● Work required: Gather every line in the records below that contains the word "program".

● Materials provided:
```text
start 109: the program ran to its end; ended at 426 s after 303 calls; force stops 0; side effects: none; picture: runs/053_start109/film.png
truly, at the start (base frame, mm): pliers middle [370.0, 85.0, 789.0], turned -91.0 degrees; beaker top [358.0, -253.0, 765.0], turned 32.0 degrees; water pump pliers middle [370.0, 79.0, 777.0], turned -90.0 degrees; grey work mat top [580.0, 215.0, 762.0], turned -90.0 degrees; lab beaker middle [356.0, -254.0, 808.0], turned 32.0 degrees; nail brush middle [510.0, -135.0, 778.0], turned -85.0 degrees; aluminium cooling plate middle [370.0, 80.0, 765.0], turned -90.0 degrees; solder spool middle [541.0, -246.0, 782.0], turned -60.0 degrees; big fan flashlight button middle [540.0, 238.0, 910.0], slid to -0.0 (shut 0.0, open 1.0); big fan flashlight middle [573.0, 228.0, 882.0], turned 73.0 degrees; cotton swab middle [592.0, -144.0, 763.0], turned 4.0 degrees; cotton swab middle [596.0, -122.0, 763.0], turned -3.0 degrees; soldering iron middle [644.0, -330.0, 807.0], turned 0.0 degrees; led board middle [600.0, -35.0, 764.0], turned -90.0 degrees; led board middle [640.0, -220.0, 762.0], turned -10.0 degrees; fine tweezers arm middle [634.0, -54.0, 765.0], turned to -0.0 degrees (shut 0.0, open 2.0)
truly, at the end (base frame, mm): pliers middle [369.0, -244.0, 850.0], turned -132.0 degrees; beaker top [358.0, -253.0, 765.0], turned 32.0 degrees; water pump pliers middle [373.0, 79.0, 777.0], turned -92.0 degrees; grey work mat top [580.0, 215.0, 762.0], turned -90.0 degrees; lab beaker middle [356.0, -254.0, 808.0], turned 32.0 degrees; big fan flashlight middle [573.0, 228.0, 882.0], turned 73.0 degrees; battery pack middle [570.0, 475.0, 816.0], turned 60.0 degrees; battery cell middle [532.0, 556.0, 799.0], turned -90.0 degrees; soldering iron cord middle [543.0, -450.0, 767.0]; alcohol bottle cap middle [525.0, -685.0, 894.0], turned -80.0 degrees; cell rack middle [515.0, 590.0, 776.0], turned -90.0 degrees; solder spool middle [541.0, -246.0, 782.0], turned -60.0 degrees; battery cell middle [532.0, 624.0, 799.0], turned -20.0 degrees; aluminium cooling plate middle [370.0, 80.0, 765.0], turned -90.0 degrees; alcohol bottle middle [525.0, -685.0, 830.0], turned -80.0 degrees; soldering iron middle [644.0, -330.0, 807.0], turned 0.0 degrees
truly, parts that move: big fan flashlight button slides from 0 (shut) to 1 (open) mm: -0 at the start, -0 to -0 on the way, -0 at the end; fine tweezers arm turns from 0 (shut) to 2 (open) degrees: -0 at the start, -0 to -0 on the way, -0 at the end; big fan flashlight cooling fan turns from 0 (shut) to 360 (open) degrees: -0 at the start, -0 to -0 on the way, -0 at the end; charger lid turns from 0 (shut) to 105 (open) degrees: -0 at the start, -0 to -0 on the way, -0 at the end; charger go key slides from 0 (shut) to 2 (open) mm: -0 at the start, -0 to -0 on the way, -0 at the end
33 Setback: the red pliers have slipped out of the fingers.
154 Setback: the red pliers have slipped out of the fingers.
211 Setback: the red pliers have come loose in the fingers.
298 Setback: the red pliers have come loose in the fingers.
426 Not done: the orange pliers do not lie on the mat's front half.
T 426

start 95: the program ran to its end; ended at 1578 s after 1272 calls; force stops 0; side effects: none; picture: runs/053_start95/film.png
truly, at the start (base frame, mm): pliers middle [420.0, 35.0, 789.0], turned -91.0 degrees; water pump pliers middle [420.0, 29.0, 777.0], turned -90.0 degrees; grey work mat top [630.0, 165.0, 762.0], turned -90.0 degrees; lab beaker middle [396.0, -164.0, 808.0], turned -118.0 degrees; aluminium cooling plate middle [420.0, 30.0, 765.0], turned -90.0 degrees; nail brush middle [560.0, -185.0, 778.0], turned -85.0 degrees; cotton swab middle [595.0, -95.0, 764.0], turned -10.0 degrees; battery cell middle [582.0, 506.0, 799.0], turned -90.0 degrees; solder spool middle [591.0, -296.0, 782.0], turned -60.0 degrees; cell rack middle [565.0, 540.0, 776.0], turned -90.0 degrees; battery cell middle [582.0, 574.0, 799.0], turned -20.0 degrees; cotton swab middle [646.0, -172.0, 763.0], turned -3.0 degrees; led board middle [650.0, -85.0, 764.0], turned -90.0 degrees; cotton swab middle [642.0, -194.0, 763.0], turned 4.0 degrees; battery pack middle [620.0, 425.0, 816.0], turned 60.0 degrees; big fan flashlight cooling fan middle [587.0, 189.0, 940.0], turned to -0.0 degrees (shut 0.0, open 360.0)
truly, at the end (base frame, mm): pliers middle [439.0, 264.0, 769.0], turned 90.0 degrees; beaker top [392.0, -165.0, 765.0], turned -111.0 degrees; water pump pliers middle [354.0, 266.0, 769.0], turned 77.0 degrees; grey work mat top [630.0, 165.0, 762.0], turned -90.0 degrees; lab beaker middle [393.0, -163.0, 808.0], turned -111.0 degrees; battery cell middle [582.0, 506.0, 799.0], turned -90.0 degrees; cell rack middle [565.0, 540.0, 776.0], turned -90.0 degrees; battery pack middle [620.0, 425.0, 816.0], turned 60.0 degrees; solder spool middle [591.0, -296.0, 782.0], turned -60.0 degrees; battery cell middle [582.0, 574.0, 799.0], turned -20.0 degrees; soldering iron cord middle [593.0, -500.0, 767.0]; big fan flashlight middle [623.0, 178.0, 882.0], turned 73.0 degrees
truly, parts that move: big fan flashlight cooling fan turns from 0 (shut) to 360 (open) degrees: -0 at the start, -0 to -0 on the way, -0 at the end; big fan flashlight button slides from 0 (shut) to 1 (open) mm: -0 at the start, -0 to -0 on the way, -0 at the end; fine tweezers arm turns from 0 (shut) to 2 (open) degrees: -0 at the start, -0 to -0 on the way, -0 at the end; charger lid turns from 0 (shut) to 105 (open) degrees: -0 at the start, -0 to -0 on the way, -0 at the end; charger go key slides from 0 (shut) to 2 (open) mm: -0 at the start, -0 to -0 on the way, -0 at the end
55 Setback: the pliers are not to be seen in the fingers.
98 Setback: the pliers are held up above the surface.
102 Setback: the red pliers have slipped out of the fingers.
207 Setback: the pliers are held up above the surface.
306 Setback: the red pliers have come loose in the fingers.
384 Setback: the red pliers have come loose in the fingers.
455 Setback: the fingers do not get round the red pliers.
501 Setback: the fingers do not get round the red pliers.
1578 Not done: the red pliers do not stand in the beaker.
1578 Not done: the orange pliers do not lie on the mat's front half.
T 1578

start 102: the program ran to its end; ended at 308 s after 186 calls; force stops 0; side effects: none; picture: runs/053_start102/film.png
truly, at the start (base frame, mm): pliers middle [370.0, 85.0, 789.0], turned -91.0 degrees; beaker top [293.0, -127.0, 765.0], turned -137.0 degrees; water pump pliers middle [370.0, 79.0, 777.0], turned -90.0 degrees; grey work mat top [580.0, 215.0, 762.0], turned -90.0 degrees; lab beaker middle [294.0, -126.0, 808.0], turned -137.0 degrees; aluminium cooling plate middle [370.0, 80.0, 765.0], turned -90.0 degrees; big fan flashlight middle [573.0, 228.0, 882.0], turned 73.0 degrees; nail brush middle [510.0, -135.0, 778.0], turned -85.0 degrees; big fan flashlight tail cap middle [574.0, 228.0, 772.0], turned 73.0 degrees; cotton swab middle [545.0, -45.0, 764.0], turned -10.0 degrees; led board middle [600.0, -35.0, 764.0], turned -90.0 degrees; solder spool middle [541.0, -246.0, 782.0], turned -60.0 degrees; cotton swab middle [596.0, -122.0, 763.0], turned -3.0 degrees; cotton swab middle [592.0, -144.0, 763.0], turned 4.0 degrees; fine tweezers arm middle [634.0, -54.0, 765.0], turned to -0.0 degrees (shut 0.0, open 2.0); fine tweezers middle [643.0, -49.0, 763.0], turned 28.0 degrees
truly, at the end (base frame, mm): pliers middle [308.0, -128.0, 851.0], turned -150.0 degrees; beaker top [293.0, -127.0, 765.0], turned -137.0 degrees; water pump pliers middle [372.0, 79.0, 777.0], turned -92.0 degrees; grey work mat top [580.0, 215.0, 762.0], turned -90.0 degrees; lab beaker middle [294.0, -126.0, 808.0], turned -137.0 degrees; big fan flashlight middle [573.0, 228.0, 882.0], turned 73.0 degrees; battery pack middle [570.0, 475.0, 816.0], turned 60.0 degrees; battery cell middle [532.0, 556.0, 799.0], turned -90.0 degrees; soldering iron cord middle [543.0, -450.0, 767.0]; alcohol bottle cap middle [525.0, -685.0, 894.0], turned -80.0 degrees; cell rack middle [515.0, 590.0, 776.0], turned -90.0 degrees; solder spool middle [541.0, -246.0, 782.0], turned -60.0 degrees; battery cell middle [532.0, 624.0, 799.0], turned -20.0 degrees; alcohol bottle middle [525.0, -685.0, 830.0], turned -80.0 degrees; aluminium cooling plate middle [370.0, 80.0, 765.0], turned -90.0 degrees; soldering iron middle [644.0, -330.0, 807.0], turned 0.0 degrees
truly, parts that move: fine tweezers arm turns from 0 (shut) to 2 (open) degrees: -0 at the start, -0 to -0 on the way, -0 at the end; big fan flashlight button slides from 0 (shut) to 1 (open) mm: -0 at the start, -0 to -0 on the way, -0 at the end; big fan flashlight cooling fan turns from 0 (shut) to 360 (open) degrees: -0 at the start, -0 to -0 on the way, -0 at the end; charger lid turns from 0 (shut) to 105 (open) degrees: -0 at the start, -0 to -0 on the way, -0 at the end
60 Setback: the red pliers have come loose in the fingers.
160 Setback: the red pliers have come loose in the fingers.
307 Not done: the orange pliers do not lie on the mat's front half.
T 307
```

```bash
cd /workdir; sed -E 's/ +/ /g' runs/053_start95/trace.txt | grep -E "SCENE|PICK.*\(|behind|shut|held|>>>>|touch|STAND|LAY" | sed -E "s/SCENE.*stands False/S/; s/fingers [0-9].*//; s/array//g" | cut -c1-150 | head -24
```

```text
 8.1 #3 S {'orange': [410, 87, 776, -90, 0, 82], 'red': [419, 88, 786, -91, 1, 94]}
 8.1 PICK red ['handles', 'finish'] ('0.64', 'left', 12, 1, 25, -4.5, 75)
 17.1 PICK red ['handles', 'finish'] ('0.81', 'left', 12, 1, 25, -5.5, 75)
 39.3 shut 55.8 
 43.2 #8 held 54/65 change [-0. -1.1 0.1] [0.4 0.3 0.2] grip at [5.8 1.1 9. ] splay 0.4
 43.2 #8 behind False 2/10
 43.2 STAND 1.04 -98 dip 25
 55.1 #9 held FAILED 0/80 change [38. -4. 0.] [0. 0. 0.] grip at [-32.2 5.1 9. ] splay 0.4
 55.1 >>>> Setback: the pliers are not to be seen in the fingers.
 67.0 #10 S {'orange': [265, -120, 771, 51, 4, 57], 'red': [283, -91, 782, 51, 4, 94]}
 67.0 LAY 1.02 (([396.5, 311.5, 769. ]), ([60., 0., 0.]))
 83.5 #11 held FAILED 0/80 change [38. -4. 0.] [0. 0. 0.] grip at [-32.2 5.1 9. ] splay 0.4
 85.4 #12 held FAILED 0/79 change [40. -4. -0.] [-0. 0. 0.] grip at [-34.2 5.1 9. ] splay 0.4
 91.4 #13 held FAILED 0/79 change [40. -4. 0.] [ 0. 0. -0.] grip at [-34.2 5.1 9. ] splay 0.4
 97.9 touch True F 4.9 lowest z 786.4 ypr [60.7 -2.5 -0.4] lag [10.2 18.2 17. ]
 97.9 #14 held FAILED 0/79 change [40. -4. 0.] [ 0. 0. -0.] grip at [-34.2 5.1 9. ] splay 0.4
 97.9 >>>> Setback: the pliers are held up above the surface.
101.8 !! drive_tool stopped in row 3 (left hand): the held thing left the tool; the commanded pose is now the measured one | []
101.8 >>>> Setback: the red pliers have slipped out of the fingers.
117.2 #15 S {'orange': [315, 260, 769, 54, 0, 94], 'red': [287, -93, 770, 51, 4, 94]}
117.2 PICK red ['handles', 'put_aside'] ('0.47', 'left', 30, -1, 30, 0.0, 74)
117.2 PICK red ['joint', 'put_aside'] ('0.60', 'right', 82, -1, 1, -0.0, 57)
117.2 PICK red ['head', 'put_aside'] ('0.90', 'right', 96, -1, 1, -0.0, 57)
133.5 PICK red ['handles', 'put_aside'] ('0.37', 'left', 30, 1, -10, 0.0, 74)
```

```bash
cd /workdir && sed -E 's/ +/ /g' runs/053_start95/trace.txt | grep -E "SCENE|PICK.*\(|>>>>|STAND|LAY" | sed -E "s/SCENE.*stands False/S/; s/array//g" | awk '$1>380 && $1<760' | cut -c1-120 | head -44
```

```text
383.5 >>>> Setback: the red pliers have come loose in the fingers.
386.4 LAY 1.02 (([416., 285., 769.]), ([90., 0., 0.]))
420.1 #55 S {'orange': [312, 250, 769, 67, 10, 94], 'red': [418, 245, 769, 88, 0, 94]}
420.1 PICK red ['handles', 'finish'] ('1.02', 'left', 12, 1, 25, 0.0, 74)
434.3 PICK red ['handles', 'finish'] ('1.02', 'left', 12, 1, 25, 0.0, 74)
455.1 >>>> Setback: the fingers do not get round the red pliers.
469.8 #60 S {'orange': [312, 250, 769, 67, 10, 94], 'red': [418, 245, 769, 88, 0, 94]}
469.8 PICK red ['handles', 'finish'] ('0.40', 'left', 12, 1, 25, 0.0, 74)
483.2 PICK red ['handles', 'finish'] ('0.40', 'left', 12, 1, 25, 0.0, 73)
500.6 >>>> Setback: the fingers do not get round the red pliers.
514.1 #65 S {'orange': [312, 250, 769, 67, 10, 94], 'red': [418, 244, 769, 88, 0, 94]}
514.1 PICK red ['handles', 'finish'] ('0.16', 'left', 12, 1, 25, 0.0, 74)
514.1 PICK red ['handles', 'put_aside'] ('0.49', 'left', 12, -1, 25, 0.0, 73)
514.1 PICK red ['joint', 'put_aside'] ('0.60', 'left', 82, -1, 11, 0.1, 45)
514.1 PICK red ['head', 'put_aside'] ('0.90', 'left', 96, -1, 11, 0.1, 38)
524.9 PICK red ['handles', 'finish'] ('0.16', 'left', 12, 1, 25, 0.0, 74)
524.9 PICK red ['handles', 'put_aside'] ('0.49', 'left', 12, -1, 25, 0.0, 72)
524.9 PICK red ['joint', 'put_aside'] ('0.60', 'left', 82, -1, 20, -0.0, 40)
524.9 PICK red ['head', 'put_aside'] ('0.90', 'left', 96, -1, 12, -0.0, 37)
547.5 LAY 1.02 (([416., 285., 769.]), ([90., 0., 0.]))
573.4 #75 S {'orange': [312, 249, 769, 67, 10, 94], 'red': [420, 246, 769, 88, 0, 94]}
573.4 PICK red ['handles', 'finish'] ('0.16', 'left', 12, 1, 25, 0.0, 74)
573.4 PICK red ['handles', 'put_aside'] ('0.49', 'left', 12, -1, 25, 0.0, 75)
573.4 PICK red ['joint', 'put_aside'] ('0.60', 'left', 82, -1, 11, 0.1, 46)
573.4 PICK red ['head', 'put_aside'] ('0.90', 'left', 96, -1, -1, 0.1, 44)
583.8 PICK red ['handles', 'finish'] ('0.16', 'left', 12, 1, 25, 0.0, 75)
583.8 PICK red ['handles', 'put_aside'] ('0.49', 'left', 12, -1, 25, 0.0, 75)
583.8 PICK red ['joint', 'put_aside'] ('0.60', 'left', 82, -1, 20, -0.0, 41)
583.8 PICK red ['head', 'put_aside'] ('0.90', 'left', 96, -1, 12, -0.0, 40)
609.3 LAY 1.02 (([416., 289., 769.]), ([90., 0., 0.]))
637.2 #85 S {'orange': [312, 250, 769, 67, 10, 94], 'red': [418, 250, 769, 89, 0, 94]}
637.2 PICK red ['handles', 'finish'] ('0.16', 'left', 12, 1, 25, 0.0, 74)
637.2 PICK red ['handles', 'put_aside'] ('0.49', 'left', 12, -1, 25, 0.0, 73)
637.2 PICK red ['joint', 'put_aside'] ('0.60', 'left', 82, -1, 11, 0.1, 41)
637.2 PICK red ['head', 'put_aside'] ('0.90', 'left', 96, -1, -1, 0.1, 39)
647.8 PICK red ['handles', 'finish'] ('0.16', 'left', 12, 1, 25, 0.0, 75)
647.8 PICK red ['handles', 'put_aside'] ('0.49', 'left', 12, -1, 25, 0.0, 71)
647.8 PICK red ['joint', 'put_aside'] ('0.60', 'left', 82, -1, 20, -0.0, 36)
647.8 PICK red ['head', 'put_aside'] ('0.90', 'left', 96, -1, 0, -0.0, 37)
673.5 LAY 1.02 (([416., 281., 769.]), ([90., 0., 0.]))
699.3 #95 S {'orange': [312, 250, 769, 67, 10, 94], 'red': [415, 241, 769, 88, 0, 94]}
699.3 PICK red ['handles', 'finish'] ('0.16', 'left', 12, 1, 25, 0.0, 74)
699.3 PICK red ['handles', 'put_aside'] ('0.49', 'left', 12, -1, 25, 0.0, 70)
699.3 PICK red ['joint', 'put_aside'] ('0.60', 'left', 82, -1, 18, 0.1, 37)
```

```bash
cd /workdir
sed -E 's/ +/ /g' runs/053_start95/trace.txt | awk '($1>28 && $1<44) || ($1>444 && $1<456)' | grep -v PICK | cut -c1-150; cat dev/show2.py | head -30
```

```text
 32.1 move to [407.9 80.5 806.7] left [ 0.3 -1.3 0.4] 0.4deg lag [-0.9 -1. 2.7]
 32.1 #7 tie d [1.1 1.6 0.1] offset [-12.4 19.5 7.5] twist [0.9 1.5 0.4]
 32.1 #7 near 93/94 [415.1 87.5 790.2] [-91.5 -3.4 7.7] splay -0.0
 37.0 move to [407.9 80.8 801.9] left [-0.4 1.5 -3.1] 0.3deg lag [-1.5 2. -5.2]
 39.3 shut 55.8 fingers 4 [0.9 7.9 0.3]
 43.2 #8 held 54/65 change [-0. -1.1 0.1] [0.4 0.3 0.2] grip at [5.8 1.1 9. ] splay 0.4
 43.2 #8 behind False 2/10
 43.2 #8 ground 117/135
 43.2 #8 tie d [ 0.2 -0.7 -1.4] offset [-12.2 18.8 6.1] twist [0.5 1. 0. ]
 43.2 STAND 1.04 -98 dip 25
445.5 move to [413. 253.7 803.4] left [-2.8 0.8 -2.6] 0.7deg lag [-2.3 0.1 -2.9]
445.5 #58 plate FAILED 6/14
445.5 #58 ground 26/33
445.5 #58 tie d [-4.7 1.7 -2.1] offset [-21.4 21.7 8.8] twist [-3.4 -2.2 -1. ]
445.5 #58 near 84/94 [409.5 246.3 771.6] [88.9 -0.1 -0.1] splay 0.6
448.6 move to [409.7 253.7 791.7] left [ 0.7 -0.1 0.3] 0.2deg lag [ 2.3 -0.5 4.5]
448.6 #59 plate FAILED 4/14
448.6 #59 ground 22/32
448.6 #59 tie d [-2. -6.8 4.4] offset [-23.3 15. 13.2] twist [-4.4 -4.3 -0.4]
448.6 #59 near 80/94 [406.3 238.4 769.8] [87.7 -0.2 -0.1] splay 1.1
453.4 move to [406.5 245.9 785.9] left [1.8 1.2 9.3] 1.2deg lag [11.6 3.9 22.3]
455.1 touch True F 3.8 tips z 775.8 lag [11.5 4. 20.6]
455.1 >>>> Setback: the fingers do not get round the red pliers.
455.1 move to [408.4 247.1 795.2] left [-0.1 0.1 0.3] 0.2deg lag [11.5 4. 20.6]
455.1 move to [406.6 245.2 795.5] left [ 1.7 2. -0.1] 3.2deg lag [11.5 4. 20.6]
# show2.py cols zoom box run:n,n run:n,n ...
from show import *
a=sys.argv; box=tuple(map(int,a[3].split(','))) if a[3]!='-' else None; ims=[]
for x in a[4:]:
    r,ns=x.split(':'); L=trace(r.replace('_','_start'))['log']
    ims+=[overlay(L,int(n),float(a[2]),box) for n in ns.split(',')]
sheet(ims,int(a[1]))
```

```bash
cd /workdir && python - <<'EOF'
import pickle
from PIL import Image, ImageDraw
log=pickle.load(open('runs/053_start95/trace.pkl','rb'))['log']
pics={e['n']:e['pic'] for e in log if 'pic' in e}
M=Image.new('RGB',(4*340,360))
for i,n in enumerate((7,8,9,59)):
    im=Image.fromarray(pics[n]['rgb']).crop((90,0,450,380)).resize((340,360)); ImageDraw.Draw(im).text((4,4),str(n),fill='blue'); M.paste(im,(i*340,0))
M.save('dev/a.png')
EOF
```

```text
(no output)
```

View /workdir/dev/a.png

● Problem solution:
start 109: the program ran to its end; ended at 426 s after 303 calls; force stops 0; side effects: none; picture: runs/053_start109/film.png
start 95: the program ran to its end; ended at 1578 s after 1272 calls; force stops 0; side effects: none; picture: runs/053_start95/film.png
start 102: the program ran to its end; ended at 308 s after 186 calls; force stops 0; side effects: none; picture: runs/053_start102/film.png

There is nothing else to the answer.